Mahmoud was attacked in Jordan’s state-controlled press as a traitor, and his son was pressured into resigning his position at the foreign ministry. Jordan’s then-prime minister, Faisal al-Fayez, ordered the mayor of Amman to fire Mahmoud as general director of the city’s cultural center. (Faisal backed off after learning the position was unpaid, but Mahmoud resigned anyway.) The offending poem–titled “Saray,” a Turkish word for “the palace,” but also “the sultan”–became known to Jordanians only after it appeared in a London-based Arabic-language newspaper because no local publisher would touch it.

Mahmoud, who generally avoids controversy, says he wrote “Saray” out of concern that Jordan’s vertiginous corruption threatens the integrity, and perhaps the very survival, of the monarchy. “It was not an attack,” he says. “I care for this country. The poem was a message from the people to the leader against the corruption around him.”

Mahmoud got off easy. These days, public criticism of the Hashemite monarchy can lead to official harassment, detention, arrest and imprisonment–usually in rapid succession. Since February 1999, when Abdullah assumed the throne after his father died of cancer, Jordan has become increasingly authoritarian. At a time when several Arab regimes are at least feinting toward political reform, Jordan is goose-stepping backward. Freedom of assembly has been restricted, and the threshold for dissent has been ratcheted down as political prisoners accumulate and oppositionists are rattled out of bed for interrogation. Journalists have been intimidated or bribed into spying on colleagues and sources. Street demonstrations have been all but eliminated by laws that require protesters to carry permits that are prohibitively difficult to obtain. The tax burden on ordinary Jordanians has intensified as living standards steadily recede. The appeal of Islamic groups is rising inversely to the monarchy’s diminished credibility, even among the kingdom’s traditionally secular, closely knit and increasingly restive tribes.

Corruption, defiantly uninhibited compared with the low-key looting that percolated under the late King Hussein, has soared. And although diplomats tend to absolve Abdullah of wrongdoing–he is deceived, they imply, by courtiers scheming behind his back–a growing number of Jordanians believe that the 43-year-old monarch is not only aware of the plundering but may be very much a part of it.

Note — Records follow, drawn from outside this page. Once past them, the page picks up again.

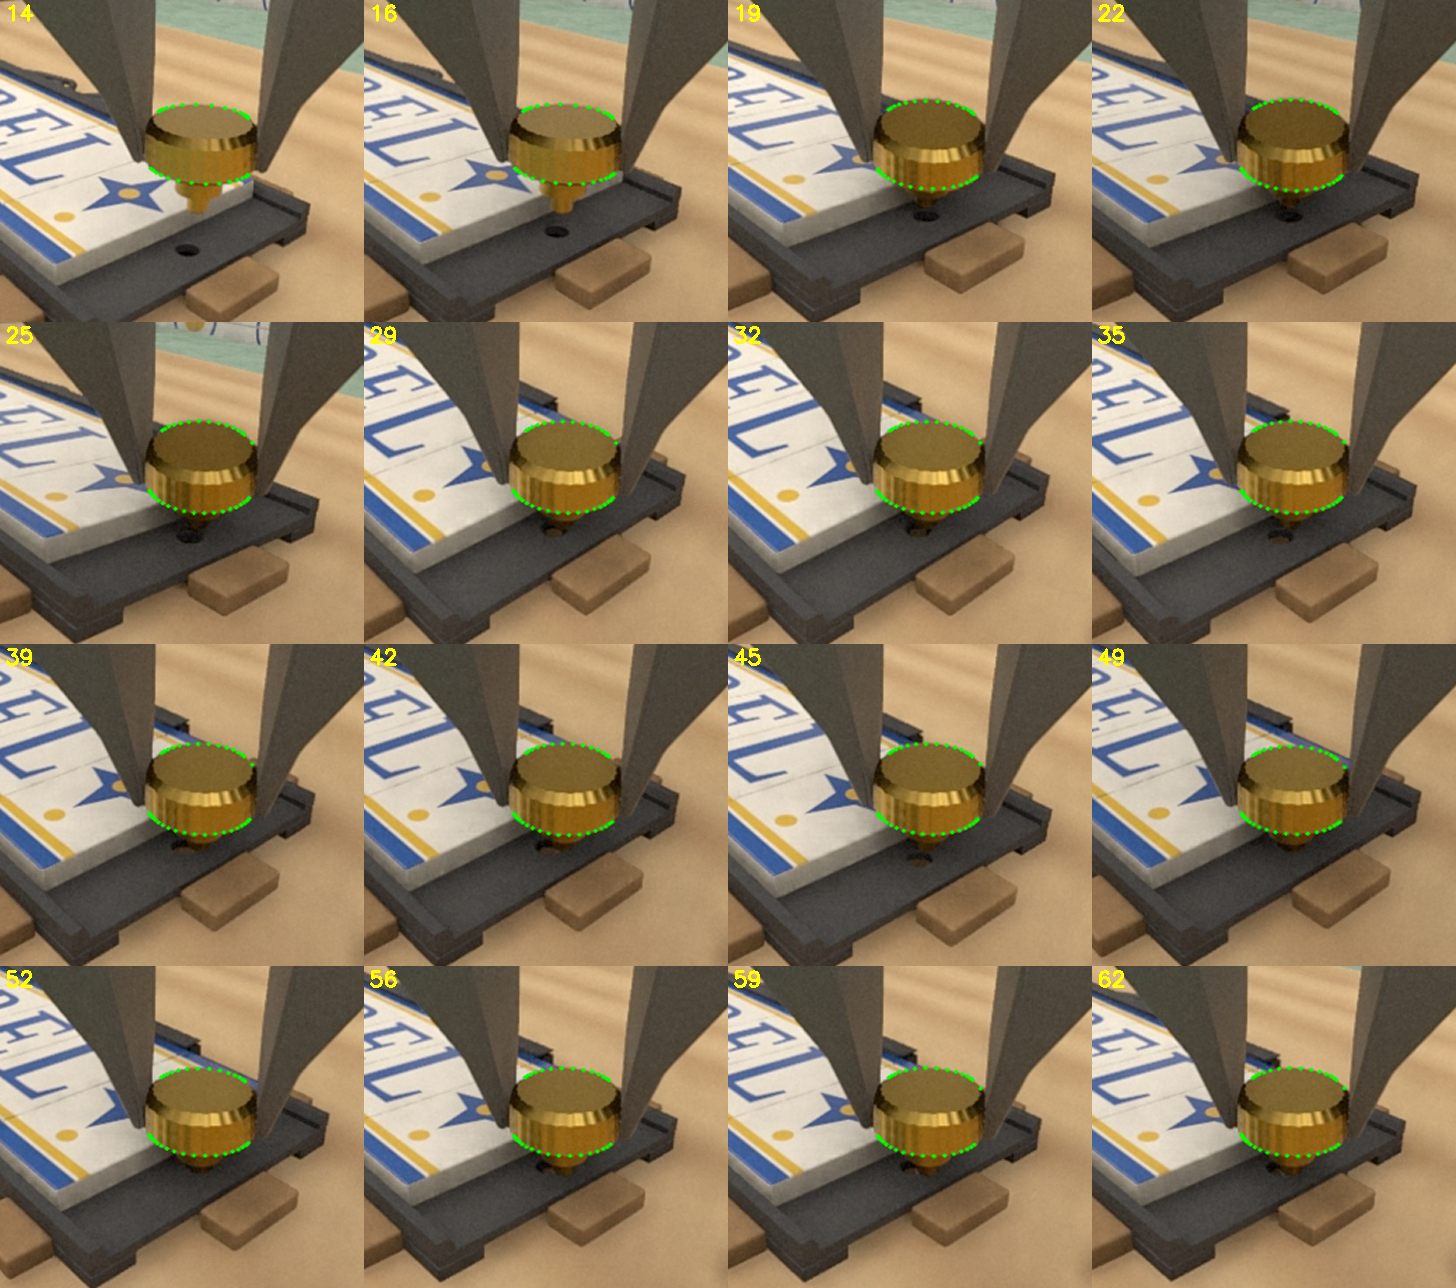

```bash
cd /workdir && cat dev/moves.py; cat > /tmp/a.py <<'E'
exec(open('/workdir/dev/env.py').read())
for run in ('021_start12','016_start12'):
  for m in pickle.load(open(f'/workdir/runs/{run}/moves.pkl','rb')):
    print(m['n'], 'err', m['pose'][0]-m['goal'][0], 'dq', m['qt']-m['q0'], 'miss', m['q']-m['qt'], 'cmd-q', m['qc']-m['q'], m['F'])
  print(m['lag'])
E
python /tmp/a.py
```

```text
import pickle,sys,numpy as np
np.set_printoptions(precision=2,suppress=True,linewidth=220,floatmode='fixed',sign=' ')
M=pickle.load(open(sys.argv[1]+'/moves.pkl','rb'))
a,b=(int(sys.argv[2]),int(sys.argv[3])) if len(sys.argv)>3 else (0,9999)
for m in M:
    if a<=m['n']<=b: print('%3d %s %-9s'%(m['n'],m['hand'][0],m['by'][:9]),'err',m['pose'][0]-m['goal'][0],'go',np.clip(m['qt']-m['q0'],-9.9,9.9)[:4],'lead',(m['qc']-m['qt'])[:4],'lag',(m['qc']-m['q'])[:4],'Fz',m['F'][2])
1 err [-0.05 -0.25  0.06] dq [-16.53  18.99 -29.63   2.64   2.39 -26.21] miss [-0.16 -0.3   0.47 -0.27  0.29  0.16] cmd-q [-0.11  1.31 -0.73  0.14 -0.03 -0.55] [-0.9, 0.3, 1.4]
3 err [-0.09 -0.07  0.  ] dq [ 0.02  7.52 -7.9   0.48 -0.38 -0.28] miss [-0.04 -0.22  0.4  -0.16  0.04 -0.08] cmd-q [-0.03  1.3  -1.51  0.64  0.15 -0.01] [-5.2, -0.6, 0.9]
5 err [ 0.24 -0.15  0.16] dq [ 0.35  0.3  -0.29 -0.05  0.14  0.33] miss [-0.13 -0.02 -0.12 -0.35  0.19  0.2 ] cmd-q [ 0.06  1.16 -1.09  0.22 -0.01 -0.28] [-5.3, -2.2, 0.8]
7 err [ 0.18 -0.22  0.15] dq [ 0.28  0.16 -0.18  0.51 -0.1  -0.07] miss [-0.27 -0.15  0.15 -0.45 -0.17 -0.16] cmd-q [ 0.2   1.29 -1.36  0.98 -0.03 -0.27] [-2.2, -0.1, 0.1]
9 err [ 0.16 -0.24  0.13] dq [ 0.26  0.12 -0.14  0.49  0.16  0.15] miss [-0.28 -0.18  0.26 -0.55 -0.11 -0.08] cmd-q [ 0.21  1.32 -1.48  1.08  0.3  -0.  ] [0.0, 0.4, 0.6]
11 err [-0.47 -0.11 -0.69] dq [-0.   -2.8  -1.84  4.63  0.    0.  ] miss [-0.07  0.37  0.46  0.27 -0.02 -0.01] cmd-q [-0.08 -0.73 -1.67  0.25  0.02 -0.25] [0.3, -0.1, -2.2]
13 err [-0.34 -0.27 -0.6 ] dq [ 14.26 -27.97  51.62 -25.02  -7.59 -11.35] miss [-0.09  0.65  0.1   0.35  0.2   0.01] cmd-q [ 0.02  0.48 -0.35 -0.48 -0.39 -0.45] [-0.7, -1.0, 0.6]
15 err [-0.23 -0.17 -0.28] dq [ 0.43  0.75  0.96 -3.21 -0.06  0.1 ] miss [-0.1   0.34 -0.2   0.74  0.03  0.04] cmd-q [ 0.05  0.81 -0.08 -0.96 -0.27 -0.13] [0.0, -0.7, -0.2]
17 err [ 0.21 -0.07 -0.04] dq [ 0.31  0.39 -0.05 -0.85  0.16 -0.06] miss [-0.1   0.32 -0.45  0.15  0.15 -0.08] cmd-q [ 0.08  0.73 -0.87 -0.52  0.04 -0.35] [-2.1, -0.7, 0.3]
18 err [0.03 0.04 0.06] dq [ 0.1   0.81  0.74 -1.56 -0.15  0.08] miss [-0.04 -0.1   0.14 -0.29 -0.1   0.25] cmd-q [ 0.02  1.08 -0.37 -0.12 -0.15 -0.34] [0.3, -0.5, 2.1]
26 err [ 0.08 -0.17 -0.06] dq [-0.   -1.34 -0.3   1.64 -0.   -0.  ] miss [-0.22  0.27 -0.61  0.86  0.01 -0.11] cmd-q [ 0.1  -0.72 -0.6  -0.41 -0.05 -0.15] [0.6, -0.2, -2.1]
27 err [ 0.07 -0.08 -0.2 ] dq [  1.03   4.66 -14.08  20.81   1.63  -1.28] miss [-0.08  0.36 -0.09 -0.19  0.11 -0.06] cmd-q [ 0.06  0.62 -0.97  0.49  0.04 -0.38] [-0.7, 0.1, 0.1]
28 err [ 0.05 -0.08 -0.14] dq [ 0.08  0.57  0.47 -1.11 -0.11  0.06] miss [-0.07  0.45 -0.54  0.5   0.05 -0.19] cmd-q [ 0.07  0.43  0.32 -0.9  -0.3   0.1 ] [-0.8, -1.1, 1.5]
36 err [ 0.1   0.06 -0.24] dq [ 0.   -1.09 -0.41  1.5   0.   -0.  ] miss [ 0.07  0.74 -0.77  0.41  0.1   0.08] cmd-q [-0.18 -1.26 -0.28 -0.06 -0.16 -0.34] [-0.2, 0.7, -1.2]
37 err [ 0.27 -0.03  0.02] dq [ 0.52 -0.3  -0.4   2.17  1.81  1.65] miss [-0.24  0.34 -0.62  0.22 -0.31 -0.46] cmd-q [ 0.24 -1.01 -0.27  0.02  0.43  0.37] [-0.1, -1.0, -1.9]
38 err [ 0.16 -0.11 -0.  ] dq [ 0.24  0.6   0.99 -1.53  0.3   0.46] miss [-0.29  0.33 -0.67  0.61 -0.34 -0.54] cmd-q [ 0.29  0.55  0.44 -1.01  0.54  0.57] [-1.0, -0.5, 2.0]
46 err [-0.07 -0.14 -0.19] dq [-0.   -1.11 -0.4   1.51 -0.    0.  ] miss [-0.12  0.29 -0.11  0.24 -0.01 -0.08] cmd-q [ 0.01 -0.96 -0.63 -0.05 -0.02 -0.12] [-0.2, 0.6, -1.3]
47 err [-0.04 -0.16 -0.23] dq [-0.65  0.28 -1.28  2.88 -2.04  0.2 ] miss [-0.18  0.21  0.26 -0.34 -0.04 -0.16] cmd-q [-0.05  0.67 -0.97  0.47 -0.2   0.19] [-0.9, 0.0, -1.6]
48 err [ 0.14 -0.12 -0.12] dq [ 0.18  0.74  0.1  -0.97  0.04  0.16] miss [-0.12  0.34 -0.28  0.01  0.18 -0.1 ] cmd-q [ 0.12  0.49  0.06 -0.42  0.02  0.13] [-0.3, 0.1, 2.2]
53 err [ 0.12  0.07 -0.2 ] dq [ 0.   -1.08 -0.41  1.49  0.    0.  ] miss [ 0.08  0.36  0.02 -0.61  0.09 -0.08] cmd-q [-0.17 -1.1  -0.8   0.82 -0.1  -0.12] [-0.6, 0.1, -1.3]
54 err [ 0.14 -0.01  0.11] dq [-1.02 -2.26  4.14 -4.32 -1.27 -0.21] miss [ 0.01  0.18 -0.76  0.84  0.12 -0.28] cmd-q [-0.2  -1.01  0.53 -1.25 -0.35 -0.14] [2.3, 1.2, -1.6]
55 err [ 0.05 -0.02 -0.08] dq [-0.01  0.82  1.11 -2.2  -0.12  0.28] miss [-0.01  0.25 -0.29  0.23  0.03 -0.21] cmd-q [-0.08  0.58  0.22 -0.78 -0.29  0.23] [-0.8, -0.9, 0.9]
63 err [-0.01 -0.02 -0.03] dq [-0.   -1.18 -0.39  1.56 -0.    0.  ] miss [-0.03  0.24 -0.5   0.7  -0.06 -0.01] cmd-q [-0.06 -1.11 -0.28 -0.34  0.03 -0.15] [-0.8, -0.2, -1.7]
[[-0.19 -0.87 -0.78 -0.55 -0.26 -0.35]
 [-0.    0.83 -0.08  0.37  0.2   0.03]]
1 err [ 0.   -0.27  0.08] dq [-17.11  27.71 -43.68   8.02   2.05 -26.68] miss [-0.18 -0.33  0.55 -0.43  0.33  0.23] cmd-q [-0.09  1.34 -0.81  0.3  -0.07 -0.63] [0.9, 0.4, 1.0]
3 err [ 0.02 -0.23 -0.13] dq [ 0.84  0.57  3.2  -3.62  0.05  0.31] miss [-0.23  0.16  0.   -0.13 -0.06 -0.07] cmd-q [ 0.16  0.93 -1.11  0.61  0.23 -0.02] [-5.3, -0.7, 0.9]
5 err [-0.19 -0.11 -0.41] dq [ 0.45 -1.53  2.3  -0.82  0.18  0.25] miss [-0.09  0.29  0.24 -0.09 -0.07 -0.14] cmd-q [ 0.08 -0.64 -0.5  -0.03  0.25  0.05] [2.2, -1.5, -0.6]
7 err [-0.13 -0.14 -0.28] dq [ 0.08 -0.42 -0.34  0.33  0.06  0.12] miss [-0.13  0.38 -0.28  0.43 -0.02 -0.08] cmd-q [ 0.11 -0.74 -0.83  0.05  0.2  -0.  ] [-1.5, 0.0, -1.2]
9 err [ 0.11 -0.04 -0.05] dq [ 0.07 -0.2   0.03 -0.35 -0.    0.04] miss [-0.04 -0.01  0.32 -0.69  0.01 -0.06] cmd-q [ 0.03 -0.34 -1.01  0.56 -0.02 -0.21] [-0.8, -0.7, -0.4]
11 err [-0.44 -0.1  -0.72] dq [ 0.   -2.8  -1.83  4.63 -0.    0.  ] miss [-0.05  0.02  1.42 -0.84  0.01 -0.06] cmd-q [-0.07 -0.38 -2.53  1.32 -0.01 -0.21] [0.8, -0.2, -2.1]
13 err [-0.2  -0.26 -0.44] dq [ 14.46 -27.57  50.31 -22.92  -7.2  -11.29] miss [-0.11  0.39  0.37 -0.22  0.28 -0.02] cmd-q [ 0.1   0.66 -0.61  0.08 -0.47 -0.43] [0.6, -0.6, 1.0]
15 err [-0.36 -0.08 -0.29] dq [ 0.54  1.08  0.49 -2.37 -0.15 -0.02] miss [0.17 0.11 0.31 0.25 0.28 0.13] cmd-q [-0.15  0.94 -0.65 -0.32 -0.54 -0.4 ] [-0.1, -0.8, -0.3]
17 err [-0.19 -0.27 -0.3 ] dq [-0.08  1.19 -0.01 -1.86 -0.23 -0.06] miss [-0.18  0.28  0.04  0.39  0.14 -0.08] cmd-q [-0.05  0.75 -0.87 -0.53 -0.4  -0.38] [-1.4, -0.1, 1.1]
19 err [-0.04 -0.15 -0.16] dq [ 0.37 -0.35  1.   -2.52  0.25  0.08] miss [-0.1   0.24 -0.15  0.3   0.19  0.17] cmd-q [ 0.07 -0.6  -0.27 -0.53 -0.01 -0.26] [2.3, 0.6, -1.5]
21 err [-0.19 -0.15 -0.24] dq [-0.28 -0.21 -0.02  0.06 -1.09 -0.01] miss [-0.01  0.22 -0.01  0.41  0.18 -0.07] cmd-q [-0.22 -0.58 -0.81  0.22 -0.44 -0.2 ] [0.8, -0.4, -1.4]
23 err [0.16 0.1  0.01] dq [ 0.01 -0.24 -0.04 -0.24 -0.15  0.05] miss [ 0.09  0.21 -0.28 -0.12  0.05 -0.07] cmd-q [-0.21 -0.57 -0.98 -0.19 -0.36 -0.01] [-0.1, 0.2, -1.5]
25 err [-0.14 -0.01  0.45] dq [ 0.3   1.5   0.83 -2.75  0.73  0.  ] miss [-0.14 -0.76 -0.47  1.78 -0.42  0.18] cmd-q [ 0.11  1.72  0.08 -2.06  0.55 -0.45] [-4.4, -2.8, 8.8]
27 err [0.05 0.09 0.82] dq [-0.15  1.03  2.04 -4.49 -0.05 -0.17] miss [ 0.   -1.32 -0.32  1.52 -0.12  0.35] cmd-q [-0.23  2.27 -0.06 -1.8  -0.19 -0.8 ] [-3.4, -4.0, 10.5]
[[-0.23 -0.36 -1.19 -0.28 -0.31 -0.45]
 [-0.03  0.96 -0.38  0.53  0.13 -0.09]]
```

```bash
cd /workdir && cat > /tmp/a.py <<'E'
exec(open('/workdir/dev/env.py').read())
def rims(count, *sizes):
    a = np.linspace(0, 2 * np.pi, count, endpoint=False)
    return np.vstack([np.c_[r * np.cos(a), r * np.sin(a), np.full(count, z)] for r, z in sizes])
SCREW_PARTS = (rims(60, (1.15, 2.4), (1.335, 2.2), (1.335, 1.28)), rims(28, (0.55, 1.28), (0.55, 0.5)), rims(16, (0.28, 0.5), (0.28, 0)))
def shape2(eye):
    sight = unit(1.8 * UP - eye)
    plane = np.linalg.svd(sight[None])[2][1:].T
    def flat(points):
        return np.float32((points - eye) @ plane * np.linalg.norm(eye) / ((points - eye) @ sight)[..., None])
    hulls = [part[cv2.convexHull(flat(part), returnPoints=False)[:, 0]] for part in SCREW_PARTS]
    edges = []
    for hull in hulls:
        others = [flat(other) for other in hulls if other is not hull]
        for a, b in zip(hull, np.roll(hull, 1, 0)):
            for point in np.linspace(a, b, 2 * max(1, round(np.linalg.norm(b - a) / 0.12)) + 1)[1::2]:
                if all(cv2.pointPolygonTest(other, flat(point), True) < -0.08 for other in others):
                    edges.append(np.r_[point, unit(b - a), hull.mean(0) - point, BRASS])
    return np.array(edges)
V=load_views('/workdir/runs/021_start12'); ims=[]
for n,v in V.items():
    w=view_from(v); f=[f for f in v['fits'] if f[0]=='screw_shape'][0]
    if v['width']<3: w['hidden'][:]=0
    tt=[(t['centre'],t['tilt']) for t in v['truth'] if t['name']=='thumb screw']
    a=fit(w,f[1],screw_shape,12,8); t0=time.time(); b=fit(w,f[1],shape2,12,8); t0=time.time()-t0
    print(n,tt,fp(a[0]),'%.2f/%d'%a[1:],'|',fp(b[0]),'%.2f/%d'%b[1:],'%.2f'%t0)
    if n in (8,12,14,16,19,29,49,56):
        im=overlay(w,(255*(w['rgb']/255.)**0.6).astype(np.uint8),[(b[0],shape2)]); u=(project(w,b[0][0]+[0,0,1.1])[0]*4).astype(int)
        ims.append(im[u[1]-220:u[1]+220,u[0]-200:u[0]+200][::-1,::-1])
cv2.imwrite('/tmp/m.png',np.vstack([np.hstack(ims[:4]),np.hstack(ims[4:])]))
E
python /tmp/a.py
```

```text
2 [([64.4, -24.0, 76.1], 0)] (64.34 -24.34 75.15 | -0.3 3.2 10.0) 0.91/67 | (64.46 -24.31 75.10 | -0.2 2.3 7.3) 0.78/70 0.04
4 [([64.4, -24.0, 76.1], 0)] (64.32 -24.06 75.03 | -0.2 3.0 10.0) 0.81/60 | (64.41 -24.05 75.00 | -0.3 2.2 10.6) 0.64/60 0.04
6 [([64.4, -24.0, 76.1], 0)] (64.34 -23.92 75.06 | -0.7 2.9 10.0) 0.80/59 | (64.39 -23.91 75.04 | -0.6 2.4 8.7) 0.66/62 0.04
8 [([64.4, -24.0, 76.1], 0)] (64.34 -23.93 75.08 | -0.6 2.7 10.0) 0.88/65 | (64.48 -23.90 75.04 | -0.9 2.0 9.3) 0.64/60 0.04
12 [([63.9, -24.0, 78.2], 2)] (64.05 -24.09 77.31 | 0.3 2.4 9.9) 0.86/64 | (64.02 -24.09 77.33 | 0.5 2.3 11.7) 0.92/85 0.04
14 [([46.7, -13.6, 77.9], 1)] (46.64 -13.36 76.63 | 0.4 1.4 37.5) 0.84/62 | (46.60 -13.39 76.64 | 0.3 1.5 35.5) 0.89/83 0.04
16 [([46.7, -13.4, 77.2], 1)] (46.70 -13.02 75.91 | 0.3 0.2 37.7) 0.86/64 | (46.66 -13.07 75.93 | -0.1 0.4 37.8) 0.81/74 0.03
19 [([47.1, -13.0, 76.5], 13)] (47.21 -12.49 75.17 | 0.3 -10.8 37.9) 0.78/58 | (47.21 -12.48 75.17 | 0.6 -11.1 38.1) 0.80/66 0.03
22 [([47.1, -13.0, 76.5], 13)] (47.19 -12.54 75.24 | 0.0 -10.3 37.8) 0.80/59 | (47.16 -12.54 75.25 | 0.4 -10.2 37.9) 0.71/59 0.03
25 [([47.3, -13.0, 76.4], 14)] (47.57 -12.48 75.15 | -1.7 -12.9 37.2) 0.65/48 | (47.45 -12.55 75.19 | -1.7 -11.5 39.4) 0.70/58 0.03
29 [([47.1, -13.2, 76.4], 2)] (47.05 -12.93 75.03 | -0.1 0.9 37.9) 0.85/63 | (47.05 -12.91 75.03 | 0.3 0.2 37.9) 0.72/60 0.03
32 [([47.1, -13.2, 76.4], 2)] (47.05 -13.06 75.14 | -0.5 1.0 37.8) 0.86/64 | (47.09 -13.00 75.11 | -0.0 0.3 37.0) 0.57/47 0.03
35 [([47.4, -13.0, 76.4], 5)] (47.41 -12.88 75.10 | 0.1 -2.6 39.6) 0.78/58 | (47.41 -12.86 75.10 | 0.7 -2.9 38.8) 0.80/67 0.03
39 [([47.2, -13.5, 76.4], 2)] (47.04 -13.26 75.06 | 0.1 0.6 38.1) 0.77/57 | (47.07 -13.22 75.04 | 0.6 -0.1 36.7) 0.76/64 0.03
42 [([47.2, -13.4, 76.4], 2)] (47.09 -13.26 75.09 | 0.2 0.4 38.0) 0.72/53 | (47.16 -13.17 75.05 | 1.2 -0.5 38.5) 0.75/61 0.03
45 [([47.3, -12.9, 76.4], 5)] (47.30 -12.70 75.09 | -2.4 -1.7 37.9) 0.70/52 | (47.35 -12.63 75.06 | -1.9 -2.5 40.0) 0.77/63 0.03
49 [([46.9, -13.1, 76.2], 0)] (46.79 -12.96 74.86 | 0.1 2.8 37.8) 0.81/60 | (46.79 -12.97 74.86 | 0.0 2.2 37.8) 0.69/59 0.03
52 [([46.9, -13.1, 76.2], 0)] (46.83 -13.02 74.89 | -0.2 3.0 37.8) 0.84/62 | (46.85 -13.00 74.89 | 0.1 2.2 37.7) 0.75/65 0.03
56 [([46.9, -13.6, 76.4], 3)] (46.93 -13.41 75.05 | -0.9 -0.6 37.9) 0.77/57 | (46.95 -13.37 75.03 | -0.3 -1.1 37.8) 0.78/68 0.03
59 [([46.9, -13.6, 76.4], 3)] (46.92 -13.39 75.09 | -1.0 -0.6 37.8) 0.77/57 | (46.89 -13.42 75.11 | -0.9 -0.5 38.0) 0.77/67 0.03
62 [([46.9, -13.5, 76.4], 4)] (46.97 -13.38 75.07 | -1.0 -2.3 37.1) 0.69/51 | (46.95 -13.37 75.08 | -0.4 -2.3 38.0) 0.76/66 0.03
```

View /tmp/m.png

“I don’t think the monarchy enjoys any popularity with the people,” says Toujan Faisal, a former member of Parliament who was jailed for 100 days three years ago after she accused the government of graft. “King Hussein tolerated a margin of corruption, but not the extent to which it exists now.”

In short, Jordan has degenerated into the kind of despotic kleptocracy the Bush Administration says it will no longer tolerate. But tolerate it the White House does, inclusive of the roughly $450 million in annual economic and military aid that has become the standard rate for maintaining Jordan’s peace treaty with Israel and its support for America’s “war on terror.”

True, Washington has always indulged Jordan, a buffer state between Israel and the other Arab nations–the country is even shaped like a bottle stopper–by turning a blind eye to its human rights abuses. And it was Hussein, after all, who installed as heir apparent the little-known and unseasoned Abdullah just before he succumbed to cancer. In February the State Department gave Jordan a delicate reproach in its annual human rights report. But beyond that, the kingdom is under little public pressure to fight corruption and allow its rubber-stamp Parliament and feeble political opposition to assert themselves.

“The Hashemites are the fair-haired boys,” says a US government official. “The King is such a sycophant, telling Washington what it wants to hear and bashing people like [Syrian president] Bashar al-Assad, that they get away with everything.”

Americans got a glimpse at the dark side of their plucky Arab ally early this year, when President Bush was asked at a news conference about Ali Hattar, a Jordanian mechanical engineer who spent a night in jail and was fined after he publicly condemned Jordan’s peace treaty with Israel and called for a boycott of US goods. Bush was unaware of the case, which had been otherwise overlooked by the Western press.

Hattar was only the most recent target in a series of controversial arrests and detentions that have followed Abdullah’s ascension to power. In December 1999 Khalil Deek, a US citizen, was arrested in Pakistan and deported to his native Jordan on suspicion of having links with Al Qaeda. He was interrogated without a lawyer present and jailed without charge, only to be released two years later for lack of evidence. Faisal, the former parliamentarian, was jailed in March 2002 for “spreading rumors that incite disturbances and crimes,” among other charges, and was freed after a monthlong hunger strike. The former university lecturer says she was imprisoned only after security agents tried to buy her silence with offers of money and luxury cars. “I asked for reform and was offered only bribes and then jail,” she says.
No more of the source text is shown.